Jillian heard the door slam open, and heard her daughter’s cheerful voice recounting snippets of her day. To Lyle. She felt a momentary stab of unreasonable jealousy; Lyle received all of Allie’s confidences, those little details once shared with her mother.

Jillian waited a moment before turning to meet Elise’s eyes. As she had expected, Elise was studying her with a cross between amusement and commiseration.

Elise gestured toward Allie’s unseen bedroom and said, “Now that really does give me the creeps.”

“Gloria says—”

Elise held up her hand. “Spare me Gloria’s immortal words. I know she’s got a degree in realigning your head, but let’s get real, Jillian. Allie is down the hall this very minute, talking to an invisible rainbow creature. And from what I can see—and hear—he talks back.”

“You can hear him, can you?” Jillian asked, smiling faintly, but feeling a frisson of reaction nonetheless.

“Not him, I can’t, but I can tell from the things Allie’s been saying that she sure thinks she does.”

“That’s the whole point of having an imaginary friend,” Jillian argued.

She hoped her light tone masked the doubts she held about the wisdom of maintaining the fiction that Lyle was something real. But the grief therapist thought Lyle’s appearance was a breakthrough of sorts, that his presence signaled an attempt on Allie’s part to rise above the trauma of her father’s death.

Gloria claimed that Lyle would allow Allie to communicate many of the difficult aspects of dealing with the pain of having actually been in the car and having had to watch her father die in her presence. And Jillian had to admit that since Lyle had come on the scene, Allie had finally started acting out her anger, her completely understandable rage.

So Lyle had to be a good thing, no matter how little Jillian might appreciate the acting out, the breakage of an old vase, the temper tantrums resulting in books knocked from the shelves, the scattering of papers, art supplies, anything of value to Jillian, then the lies about it afterward. Perfectly normal, if wholly disliked.

Elise said now, “You know, I’ve resisted the idea of you guys taking off for the wild blue, but I’ve gotta tell you, between your Steven and Allie’s Lyle, I’m changing my mind.”

“He’s not my Steven,” Jillian protested, but even to her, the words lacked conviction.

Luckily, Allie came running back into the dining room; her appearance blocked Elise’s quick rejoinder.

“Can we watch TV?” her little girl asked, making it clear by her actions that Lyle was with them in the room.

If she was entirely honest about Lyle, Jillian thought, she would simply tell her daughter that she hated the invisible creature, that he frightened her a little. A lot.

But she said instead, “There’s still a few minutes of daylight left. Why don’t you—and Lyle—run off some energy? I’ll bet if you ask, Steven will let you jump into that pile of leaves he’s just raked.”
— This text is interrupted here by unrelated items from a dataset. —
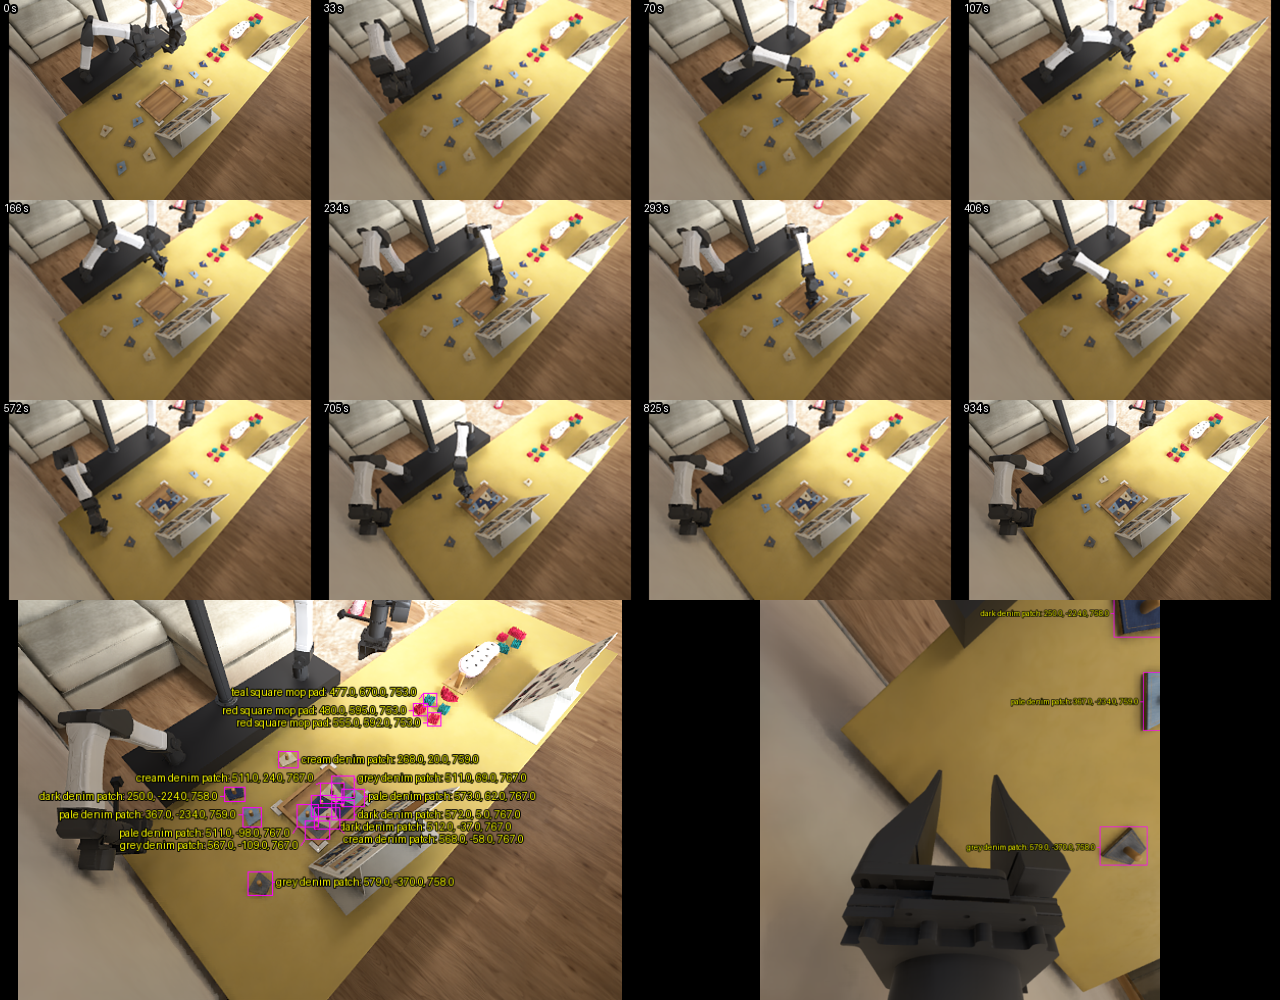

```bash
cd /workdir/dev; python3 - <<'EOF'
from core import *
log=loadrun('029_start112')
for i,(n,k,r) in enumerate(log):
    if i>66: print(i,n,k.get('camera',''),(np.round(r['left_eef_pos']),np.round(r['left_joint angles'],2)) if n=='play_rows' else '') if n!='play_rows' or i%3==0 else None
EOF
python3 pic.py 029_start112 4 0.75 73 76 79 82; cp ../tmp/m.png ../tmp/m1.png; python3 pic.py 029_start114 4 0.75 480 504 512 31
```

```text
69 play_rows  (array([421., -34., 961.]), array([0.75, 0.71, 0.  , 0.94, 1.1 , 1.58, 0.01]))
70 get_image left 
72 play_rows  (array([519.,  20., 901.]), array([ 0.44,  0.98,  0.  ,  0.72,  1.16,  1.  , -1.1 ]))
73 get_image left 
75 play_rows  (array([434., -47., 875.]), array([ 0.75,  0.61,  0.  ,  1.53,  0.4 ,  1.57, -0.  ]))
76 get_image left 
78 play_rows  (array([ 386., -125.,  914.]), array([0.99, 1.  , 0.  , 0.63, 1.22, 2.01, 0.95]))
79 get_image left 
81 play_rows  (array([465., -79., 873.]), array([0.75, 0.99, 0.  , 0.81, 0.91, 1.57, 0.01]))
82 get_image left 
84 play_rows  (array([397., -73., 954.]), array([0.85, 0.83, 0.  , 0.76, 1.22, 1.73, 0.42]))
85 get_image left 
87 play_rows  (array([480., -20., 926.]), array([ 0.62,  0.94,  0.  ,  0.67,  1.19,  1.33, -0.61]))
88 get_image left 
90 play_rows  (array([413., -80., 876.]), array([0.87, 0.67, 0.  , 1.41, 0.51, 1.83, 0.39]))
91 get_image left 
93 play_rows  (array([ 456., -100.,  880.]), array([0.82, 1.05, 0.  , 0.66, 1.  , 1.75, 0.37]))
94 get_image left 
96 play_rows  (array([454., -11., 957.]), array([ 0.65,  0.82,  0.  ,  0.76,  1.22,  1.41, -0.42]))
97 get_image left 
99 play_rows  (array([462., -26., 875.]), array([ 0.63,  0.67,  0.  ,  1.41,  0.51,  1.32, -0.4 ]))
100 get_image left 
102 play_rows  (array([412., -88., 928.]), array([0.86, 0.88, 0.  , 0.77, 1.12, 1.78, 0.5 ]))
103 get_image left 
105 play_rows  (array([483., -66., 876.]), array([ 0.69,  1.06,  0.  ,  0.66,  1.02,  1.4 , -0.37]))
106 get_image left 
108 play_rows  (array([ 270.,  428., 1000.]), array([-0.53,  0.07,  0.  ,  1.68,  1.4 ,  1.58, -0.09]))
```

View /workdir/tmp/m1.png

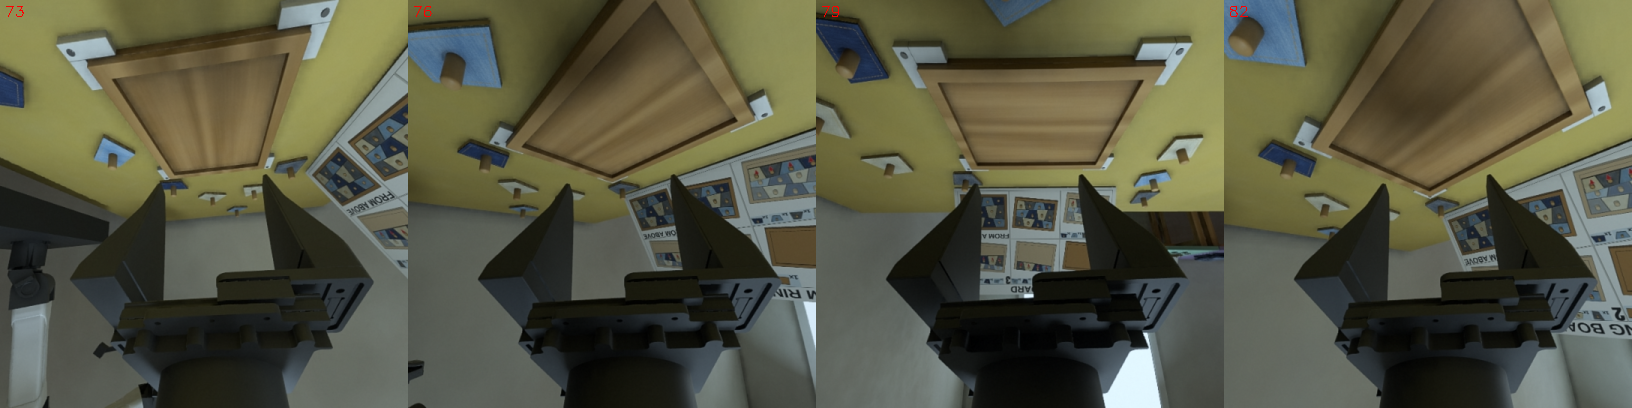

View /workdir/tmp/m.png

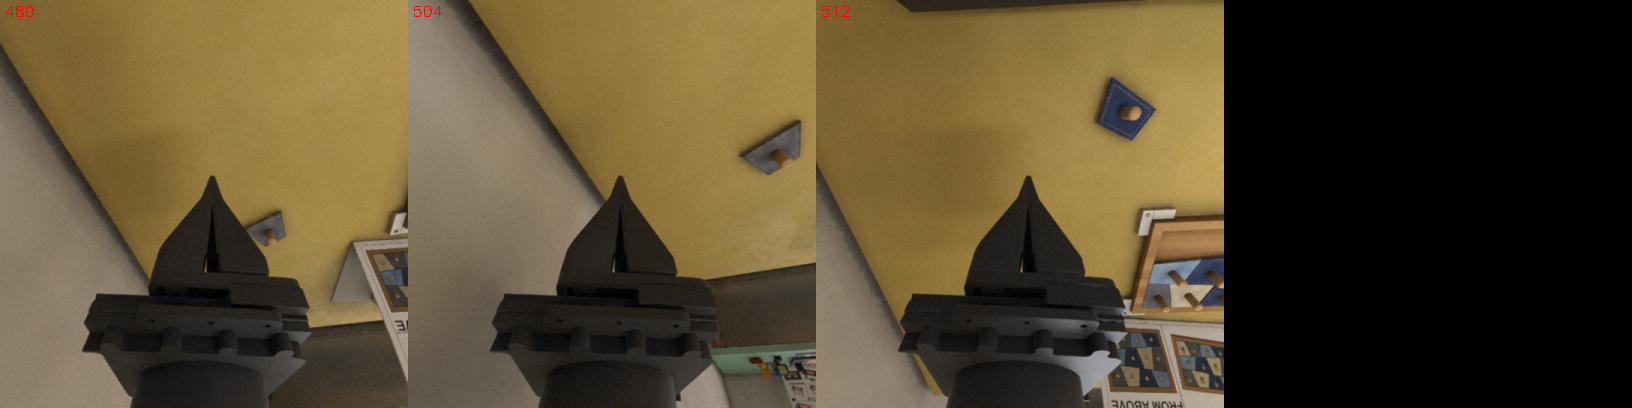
Allie looked willing enough, and transferred her gaze to an empty spot some three feet away from her, and apparently at eye level. The question was obvious on her face. She nodded once, and then, her face stiffening, turned back to Jillian. The honey-brown eyes so like Dave’s met Jillian’s pleadingly, as if asking for understanding. As they did the times she lied to her mother.

“Lyle says he doesn’t want to go outside.”

Jillian could have sworn that Allie did want to go. She withheld a shudder. How could Allie have created an imaginary friend with such a fierce hold over her? Was Gloria right in believing order was the whole point of Lyle, a search for some kind of control in a world gone to chaos? Or was there something else going on here?